While traveling through Italy, I had my GPS closed, because my nerves were in tense. Once I was opening it, it displayed a message that the memory was out (thus the maps too) and shut itself off. This can be described as a stop every 10 minutes to see my location. I didn’t take any maps of the Italian road network, because I trusted my GPS, which had betrayed me awfully!

Since I was so disappointed from the temperature rise (and the landscape), I was thinking to start heading for Brennero (or Trento) where I had already stayed there last year. The landscape there was a lot better, concerning what I was seeing that moment. Of course, finding my way without my GPS would prove a VERY difficult task, something that was confirmed later. Temperatures, as far as I remember, were lower, since the place was on the foot of the Alps.

So I started to drive there. I reached up to Tricesimo to discover that I should get out of the SS13 earlier and then follow SS52 which had a course along the Alps. Time was already 3 in the noon. I decided to stop and eat something. 30 minutes later, I was en route again, driving south. Finally, after 20 kilometers, I found SS52 and followed it. At the second junction I saw a sign pointing right, mentioning “Austria”, something that I took as granted that I was heading on the right way. In front of me I found a German couple, driving an Yamaha FJR, loaded up to the top, both of the wearing t-shirts. I followed them. Once I looked up on the sky, I saw many dark clouds coming towards us. Two minutes later we were starting to taste a few drops of rain, which in a flash, turned to heavy rain. We stopped together at a small tavern with a small shelter, in order not to get (more) wet. While the couple was waiting for the rain to stop, I turned on my GPS, to discover that once again I followed the wrong road and that I should turn left at a junction, 15 kilometers before. Five minutes later, the rain had stopped, so I quickly said goodbye to the couple and headed backwards. Clouds were getting heavier, even at the place that I was heading!

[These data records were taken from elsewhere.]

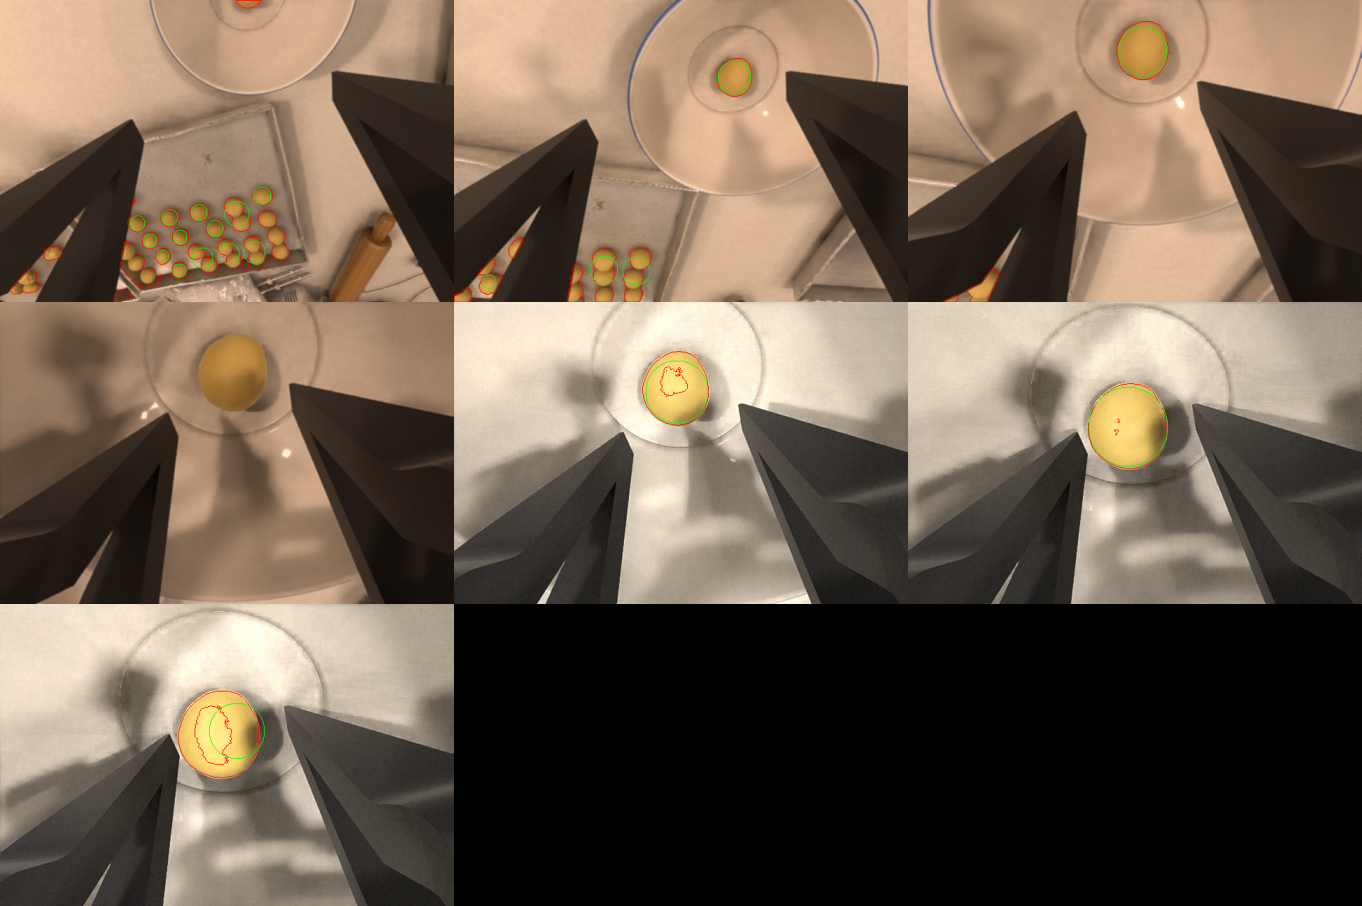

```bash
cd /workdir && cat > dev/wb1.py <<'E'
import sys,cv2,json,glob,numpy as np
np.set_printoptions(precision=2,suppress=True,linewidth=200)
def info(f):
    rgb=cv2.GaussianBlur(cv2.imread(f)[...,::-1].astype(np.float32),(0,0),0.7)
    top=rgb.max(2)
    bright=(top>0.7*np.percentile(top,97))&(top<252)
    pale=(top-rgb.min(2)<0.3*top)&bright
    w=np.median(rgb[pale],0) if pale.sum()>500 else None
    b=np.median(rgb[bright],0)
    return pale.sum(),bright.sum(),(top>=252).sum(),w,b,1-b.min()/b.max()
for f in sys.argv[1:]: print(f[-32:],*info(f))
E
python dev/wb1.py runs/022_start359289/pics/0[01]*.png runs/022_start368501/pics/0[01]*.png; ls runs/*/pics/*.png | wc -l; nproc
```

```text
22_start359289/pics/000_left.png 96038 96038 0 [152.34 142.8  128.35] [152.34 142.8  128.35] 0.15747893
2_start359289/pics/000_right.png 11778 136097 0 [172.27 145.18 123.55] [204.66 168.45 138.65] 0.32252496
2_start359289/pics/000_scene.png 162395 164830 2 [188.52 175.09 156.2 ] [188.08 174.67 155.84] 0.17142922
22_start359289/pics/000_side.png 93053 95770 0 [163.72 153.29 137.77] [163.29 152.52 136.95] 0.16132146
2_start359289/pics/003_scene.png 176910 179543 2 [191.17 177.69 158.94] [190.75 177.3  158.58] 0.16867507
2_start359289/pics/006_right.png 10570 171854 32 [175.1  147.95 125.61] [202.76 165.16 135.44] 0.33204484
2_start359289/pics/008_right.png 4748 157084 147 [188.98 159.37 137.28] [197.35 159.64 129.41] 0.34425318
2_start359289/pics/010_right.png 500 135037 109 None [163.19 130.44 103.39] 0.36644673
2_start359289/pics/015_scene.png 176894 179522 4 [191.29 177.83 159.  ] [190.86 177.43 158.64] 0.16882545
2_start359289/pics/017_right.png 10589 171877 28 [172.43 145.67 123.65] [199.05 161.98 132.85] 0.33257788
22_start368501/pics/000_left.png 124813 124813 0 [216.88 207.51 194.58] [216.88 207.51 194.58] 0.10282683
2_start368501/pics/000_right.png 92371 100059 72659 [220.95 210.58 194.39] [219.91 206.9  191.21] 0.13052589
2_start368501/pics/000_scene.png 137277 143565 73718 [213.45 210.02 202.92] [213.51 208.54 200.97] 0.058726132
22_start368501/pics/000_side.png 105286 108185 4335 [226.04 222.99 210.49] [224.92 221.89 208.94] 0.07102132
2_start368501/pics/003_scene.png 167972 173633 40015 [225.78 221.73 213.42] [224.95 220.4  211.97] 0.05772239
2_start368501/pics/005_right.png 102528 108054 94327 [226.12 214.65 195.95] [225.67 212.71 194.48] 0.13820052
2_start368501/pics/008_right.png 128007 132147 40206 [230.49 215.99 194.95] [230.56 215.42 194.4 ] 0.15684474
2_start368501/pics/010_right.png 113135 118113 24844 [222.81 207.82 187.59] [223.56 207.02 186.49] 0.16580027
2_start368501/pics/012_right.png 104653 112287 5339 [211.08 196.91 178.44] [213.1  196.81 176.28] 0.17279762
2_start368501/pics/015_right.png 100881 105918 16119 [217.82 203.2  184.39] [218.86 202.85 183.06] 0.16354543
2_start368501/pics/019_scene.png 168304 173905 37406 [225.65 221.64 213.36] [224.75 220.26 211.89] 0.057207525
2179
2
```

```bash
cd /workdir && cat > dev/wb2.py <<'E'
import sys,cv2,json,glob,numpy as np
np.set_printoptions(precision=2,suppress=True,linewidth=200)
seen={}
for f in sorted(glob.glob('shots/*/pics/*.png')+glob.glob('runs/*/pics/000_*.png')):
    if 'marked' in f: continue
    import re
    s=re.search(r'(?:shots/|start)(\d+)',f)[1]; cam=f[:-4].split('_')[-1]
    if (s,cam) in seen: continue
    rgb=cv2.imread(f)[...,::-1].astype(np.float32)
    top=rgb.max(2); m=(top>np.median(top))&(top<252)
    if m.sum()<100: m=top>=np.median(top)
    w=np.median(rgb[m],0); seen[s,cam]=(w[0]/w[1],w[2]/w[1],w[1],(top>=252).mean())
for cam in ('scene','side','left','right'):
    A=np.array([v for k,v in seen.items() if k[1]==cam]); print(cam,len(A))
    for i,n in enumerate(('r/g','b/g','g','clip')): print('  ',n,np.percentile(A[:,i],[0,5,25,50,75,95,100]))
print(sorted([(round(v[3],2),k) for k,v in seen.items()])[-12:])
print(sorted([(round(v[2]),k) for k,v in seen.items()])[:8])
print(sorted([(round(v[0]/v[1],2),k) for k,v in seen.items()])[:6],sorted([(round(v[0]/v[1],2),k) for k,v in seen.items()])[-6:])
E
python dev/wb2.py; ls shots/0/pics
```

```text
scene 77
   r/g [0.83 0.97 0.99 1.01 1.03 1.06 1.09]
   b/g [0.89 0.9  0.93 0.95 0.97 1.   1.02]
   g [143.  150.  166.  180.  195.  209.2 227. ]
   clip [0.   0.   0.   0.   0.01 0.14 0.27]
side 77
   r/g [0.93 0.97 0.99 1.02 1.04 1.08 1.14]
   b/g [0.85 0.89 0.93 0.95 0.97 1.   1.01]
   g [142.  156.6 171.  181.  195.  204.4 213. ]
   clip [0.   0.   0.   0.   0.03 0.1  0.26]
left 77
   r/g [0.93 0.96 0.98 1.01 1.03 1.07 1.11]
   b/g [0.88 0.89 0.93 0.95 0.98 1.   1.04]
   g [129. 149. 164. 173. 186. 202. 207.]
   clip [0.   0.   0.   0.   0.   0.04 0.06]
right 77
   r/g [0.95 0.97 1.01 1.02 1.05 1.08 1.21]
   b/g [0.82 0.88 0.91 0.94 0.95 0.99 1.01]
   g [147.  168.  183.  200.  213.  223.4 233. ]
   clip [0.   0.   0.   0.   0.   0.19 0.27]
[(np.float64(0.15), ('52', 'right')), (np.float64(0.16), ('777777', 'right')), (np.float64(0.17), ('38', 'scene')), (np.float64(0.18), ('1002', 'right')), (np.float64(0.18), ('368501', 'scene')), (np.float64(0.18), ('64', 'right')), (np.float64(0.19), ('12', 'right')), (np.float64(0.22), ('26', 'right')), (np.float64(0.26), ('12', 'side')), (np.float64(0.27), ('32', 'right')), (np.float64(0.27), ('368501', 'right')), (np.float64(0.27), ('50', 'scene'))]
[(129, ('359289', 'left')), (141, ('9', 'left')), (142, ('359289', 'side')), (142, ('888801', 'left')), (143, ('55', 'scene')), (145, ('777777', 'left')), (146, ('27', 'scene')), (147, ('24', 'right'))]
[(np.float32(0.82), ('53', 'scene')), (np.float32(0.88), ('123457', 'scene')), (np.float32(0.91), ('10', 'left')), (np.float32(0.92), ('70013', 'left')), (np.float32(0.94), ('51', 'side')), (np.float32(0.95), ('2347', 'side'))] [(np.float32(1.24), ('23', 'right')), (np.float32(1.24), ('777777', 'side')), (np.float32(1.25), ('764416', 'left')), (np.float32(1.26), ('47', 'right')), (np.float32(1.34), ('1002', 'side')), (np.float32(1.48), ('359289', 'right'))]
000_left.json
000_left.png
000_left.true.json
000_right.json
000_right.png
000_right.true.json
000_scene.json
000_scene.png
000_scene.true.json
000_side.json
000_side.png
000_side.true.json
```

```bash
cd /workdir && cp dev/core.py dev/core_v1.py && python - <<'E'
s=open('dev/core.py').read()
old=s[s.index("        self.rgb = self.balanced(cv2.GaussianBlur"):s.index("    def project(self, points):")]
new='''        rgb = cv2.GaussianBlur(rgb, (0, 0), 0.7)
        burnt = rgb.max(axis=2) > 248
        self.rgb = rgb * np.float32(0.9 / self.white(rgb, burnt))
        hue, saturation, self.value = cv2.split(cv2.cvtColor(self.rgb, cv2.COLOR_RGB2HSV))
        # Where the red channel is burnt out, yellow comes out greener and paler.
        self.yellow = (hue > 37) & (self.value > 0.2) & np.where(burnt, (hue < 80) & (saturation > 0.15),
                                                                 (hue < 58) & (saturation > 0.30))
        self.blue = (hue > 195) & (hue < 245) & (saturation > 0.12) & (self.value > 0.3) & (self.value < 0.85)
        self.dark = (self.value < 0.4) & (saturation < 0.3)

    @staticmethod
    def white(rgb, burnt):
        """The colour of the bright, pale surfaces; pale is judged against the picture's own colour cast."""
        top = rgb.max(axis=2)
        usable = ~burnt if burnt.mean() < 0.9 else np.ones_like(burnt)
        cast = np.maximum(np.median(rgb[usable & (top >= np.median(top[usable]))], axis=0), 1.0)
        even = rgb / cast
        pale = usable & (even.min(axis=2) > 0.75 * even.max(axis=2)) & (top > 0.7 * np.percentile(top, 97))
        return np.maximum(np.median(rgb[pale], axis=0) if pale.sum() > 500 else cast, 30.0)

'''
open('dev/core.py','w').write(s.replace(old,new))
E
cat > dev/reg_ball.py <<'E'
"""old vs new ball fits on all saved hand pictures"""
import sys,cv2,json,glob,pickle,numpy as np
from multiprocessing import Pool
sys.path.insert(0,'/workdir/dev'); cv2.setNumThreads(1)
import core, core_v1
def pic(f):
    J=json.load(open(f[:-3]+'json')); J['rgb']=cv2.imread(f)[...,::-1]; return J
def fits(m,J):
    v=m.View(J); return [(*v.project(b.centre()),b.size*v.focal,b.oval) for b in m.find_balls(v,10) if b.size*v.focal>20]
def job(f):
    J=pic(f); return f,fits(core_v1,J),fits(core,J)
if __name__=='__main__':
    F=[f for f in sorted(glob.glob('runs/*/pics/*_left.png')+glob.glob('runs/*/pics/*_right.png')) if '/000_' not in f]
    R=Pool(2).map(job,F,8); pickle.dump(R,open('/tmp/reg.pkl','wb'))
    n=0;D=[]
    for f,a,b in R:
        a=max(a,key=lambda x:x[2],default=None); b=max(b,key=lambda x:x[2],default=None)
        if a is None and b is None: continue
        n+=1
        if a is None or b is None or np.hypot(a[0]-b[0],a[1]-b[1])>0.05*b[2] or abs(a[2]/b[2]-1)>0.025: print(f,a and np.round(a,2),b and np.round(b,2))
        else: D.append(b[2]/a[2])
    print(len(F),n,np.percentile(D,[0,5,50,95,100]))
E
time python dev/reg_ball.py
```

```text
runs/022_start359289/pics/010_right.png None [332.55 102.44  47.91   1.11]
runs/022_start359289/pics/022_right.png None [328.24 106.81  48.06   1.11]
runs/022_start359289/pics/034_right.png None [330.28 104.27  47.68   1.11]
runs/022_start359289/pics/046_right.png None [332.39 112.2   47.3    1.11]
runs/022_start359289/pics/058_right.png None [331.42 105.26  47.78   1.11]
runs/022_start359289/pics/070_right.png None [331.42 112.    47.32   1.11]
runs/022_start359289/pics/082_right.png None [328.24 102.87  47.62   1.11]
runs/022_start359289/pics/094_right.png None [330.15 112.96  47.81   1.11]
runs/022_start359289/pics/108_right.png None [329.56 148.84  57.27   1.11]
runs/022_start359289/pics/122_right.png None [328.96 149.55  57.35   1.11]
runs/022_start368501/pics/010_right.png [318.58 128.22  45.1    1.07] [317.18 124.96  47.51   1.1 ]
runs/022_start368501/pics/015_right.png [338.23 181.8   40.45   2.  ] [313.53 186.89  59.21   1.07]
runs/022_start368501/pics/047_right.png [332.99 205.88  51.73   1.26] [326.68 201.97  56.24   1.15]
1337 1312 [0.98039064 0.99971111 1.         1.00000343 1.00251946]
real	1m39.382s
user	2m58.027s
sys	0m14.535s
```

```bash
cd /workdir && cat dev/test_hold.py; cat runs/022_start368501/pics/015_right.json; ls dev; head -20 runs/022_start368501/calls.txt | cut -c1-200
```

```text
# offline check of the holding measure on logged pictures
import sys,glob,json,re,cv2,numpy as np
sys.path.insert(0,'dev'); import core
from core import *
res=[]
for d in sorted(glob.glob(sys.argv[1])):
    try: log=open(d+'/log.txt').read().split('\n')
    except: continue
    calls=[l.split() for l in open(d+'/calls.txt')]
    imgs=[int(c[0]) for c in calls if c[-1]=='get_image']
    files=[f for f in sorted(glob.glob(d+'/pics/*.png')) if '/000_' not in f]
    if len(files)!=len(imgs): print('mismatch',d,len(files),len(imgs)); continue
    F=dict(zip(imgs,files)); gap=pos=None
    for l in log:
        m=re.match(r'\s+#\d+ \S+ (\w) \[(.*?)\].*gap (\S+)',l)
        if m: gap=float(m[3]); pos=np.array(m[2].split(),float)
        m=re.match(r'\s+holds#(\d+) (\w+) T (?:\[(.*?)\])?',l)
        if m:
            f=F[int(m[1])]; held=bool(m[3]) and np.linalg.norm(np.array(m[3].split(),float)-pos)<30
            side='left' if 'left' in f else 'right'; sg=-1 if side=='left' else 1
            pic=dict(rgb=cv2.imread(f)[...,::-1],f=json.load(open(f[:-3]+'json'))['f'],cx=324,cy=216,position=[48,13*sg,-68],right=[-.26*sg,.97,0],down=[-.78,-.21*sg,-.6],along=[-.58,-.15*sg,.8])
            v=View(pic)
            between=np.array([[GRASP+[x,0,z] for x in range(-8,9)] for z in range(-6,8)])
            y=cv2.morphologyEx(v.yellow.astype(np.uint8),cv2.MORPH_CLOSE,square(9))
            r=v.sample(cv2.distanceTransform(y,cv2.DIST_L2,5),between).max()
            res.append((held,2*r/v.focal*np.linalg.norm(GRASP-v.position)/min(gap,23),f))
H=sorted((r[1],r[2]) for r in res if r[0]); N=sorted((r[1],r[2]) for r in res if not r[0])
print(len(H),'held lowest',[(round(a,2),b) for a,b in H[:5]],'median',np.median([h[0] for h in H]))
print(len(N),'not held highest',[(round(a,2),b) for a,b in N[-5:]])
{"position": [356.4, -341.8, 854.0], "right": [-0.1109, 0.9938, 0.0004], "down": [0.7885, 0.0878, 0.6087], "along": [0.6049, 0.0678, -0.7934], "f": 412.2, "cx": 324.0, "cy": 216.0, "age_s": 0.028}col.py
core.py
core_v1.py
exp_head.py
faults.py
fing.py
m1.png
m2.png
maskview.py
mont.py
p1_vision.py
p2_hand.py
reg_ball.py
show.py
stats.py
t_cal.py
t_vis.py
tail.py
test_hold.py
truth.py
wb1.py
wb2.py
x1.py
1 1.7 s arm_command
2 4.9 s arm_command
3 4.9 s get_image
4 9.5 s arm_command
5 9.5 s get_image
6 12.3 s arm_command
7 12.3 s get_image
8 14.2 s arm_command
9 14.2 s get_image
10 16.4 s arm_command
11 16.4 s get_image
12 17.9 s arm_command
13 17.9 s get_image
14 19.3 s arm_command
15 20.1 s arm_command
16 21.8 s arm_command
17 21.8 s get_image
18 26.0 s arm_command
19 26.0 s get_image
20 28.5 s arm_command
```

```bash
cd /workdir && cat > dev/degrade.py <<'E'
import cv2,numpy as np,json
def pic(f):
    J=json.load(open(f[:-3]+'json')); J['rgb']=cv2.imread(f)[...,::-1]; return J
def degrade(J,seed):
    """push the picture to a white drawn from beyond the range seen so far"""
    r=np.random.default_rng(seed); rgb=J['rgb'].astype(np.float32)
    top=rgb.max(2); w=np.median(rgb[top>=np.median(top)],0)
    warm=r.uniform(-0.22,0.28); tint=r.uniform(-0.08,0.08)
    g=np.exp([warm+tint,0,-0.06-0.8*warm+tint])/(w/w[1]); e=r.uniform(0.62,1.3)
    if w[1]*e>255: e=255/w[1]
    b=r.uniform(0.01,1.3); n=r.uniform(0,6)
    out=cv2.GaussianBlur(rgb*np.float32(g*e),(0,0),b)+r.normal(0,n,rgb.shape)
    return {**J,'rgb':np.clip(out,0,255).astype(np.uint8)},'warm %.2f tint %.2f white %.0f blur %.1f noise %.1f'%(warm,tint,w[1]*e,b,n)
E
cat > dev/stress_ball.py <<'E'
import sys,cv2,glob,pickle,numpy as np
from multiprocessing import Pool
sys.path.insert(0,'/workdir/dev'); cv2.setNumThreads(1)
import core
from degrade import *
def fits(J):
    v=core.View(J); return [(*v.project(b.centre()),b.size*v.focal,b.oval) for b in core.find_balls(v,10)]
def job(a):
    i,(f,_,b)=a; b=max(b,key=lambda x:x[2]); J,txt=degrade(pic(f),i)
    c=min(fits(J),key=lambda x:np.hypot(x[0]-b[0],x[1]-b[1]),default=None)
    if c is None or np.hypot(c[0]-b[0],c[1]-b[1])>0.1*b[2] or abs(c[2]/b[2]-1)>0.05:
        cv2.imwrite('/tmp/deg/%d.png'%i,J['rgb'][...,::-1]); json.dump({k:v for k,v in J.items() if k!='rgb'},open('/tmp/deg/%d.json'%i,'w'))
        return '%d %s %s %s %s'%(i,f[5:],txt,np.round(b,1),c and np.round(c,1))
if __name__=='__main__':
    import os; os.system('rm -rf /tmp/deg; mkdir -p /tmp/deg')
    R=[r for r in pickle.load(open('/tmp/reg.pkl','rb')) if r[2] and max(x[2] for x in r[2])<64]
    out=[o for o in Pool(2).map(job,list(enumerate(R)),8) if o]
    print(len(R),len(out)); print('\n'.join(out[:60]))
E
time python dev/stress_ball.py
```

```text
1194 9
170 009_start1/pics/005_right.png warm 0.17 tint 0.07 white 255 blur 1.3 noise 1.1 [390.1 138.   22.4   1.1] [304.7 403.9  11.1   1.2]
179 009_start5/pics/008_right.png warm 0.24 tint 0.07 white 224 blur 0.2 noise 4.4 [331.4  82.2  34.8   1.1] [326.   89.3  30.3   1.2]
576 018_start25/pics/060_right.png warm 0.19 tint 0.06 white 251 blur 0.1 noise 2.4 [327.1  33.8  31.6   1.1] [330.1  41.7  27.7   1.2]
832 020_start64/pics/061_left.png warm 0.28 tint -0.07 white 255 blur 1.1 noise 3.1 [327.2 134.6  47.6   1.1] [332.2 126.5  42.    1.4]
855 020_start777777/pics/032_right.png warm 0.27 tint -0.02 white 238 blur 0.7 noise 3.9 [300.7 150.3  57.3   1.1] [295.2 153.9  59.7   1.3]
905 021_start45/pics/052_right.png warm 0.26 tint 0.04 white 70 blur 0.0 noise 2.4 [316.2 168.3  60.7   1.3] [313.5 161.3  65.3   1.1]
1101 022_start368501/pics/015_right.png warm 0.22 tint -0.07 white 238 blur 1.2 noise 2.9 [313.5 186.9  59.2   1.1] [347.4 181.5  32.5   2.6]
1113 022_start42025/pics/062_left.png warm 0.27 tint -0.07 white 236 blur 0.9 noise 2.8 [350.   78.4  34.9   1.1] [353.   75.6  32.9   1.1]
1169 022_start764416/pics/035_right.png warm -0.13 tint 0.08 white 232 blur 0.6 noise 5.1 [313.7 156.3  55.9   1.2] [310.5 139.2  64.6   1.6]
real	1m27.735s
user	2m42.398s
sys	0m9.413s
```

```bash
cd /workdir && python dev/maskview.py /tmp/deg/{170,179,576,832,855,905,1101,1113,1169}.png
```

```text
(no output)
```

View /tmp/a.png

I was looking desperately for a hotel or rooms to stay in the 2 – 3 towns I passed, but all in vain. I couldn’t find anything. Angry and disappointed enough with the whole case (Italy, GPS, landscape, weather etc.) I turned around and headed for Udine, which was 70 kilometers away, or 40 kilometers from Chiusaforte. At 5:30pm I entered the town of Udine. A few minutes of exploration in the city and right after that I was seeking for a room to stay.

I found a hotel, named “Principe Hotel”, near the central bus station, with the price of 55€ (including parking and breakfast). Without having the patience and strength (and with a big disappointment that I ended up to that big town), I decided to settle there. Whilst looking quickly the sky, I saw that the clouds were getting closer to the city. I asked the reception what was going on with the weather and she replied that they were expecting showers a long time now and also the weather station said it would rain a lot.

I went out to for a lunch and around 9:30pm I returned to my hotel. I was watching from my window, the lightings hitting one after the other, somewhere at the Alps. I can really say I have never seen so strong thunders hitting so fast one after the other. “If it starts to rain in the Alps, it never ends”, I thought. The big issue would be what I should do the day after. Should I stay there or should I go to Castelfranco for shopping and settling there? By mentioning shopping, I have heard of a shop there that offered motorcycle clothing at remarkably lower prices! Everything would depend from the next day’s weather. While I was in my room, I decided to take a look at my damn GPS to see why it was not working properly. As I discovered, due to vibrations on the bike, the memory card didn’t made a good electrical contact with the device. Solution was very simple. A thin paper jammed on the upper side of the memory card and the problems were history! So simple… yet so essential!